This library makes use of ElementInternals features. As of the time of writing ElementInternals features are fully supported in Chrome, partially supported in Firefox and being strongly considered by Webkit.

In order to make these features work in all browsers you will need to include the element-internals-polyfill. Refer to the element-internals-polyfill documentation for installation and usage instructions.

Validation

The FormControlMixin includes an API for constraint validations and a set of common validators for validity states like required, minlength, maxlength and pattern.
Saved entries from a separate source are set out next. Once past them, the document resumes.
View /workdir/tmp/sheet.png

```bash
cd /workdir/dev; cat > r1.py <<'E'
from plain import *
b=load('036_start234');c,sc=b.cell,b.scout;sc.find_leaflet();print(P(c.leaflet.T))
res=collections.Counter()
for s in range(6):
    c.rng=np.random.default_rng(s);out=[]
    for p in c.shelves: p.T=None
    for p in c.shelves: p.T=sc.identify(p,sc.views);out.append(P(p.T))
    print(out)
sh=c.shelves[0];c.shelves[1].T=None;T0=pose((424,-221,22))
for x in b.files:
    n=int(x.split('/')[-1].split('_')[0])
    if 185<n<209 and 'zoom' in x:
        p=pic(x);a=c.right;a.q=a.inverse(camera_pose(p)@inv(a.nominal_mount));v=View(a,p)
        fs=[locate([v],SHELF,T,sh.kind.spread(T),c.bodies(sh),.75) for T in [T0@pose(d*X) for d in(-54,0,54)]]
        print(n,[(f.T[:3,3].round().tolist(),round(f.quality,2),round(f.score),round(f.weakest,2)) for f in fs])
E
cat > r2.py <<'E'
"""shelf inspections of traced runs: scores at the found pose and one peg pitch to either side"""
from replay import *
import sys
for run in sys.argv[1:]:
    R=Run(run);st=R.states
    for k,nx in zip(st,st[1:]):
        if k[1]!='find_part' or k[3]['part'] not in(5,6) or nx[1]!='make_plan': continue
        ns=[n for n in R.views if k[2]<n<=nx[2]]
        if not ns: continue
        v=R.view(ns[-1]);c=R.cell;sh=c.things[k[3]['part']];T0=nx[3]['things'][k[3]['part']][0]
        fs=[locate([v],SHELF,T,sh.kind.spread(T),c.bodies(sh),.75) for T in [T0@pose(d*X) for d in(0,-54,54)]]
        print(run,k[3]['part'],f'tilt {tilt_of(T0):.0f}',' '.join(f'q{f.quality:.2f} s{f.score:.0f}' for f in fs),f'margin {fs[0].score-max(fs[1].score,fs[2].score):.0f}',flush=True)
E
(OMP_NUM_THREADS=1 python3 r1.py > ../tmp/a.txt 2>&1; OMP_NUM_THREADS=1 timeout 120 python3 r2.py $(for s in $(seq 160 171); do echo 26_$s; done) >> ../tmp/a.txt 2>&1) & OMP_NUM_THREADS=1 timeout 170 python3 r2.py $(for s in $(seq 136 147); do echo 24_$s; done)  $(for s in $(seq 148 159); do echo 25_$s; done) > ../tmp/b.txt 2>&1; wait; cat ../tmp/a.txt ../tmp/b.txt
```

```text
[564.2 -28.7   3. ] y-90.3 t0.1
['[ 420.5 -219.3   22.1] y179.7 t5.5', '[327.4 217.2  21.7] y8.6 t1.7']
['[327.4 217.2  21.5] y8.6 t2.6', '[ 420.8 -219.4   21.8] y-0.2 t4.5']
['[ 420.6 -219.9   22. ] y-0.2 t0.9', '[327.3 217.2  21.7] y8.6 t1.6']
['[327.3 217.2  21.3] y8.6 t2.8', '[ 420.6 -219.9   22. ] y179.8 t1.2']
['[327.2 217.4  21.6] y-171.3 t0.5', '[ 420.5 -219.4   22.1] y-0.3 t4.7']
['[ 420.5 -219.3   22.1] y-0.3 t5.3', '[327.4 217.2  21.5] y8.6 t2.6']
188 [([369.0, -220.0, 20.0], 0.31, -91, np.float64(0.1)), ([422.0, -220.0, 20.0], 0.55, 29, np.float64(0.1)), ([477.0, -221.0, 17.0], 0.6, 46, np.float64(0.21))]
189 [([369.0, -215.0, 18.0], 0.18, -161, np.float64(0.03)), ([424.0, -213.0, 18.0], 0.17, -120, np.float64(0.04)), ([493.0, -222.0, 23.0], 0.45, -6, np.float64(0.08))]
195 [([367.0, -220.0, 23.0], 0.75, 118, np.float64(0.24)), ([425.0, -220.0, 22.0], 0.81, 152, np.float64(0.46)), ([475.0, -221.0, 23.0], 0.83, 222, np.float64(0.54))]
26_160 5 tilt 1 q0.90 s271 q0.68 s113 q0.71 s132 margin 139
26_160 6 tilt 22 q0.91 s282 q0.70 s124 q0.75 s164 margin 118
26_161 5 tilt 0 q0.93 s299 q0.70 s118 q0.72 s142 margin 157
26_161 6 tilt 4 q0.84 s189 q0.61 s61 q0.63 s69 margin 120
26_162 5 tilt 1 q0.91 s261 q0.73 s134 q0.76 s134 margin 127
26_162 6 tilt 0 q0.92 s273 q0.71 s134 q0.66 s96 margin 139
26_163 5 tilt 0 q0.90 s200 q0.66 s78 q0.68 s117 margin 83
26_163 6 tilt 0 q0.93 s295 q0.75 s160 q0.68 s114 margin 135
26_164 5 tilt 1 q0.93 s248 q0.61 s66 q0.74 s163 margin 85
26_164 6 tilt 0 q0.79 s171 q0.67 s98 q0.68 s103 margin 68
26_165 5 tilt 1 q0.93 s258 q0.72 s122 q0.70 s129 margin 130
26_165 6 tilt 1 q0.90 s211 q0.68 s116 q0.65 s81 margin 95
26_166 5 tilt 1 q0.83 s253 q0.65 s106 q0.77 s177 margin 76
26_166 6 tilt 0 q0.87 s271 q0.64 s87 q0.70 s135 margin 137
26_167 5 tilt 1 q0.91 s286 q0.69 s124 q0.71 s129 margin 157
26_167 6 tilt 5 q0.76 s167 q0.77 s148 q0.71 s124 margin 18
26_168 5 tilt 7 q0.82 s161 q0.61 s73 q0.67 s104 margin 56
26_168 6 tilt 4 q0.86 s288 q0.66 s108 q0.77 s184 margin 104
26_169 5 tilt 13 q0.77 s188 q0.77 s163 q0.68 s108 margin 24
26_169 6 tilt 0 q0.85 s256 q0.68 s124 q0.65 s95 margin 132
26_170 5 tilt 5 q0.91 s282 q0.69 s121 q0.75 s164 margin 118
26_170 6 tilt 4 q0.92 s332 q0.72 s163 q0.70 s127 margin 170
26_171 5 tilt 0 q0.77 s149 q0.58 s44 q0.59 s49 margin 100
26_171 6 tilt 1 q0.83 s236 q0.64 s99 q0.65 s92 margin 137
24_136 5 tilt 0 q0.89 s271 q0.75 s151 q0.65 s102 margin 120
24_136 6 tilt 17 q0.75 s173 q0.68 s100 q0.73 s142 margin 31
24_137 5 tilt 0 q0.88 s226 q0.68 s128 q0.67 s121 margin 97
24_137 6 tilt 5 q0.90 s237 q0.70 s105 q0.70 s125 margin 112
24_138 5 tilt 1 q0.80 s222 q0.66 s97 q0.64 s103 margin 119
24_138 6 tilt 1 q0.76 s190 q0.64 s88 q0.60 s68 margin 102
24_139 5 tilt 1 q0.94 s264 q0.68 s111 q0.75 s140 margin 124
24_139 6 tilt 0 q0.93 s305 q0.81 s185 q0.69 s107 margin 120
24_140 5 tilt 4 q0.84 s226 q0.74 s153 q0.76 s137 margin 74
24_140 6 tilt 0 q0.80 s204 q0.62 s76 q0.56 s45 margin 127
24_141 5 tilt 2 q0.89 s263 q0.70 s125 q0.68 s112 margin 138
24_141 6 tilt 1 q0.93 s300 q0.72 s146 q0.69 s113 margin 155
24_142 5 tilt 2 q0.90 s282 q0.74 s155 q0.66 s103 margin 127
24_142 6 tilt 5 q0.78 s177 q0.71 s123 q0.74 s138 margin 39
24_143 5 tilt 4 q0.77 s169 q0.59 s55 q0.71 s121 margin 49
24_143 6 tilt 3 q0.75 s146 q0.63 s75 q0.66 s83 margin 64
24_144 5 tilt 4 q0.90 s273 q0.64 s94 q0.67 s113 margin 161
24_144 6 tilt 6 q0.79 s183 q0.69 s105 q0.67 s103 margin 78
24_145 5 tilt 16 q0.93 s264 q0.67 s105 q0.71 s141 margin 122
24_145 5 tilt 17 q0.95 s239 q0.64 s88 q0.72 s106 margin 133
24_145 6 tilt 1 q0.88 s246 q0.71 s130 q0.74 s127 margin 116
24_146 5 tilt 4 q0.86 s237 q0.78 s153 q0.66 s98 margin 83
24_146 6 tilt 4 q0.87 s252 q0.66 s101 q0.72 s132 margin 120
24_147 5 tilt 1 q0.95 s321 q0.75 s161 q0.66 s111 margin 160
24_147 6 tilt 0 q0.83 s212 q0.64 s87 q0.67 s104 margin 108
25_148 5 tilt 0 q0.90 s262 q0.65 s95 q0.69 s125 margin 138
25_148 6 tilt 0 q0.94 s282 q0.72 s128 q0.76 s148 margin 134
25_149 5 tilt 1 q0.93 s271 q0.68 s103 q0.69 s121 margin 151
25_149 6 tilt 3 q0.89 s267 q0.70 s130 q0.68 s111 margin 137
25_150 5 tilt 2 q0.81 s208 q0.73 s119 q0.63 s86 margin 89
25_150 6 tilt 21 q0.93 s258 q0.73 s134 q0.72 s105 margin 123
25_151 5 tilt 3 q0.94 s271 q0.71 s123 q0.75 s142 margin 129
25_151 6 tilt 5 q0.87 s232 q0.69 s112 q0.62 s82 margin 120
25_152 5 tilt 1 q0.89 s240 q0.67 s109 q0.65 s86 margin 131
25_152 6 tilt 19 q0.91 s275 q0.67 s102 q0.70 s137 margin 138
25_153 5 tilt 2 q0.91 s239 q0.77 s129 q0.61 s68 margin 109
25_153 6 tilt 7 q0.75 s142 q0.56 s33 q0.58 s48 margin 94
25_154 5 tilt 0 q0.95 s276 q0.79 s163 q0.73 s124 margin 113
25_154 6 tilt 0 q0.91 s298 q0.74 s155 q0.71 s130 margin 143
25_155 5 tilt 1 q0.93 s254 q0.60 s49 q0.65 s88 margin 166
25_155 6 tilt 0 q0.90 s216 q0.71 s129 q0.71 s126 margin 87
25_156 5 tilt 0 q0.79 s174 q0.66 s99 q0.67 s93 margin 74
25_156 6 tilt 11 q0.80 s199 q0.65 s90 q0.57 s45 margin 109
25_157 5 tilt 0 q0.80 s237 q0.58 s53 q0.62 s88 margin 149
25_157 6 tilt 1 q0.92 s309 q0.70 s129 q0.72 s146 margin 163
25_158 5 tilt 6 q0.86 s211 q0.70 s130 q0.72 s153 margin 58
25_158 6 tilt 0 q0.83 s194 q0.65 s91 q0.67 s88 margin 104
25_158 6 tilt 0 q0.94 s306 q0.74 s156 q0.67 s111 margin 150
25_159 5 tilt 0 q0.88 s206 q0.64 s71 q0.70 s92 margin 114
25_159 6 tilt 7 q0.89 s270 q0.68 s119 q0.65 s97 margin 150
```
import { LitElement, html } from 'lit';
import { customElement, query, property } from 'lit/decorators.js'
import { live } from 'lit/directives/live.js';

import { FormControlMixin, requiredValidator } from '@open-wc/form-control';

@customElement('demo-form-control')
class DemoFormControl extends FormControlMixin(LitElement) {
  static formControlValidators = [requiredValidator];

  @property({ type: Boolean, reflect: true })
  required = false;

  @property({ type: String })
  value = '';

  render() {
    return html`
      <label for="input"><slot></slot></label>
      <input
        id="input"
        .value="${live(this.value)}"
        @input="${this.#onInput}"
      >
    `;
  }

  updated(changedProperties: Map<string, unknown>): void {
    if (changedProperties.has('value')) {
      this.setValue(this.value);
    }
  }

  #onInput({ target }: { target: HTMLInputElement }): void {
    this.value = target.value;
  }
}

Including the requiredValidator adds a validation function attached to the valueMissing validity state to the component instance.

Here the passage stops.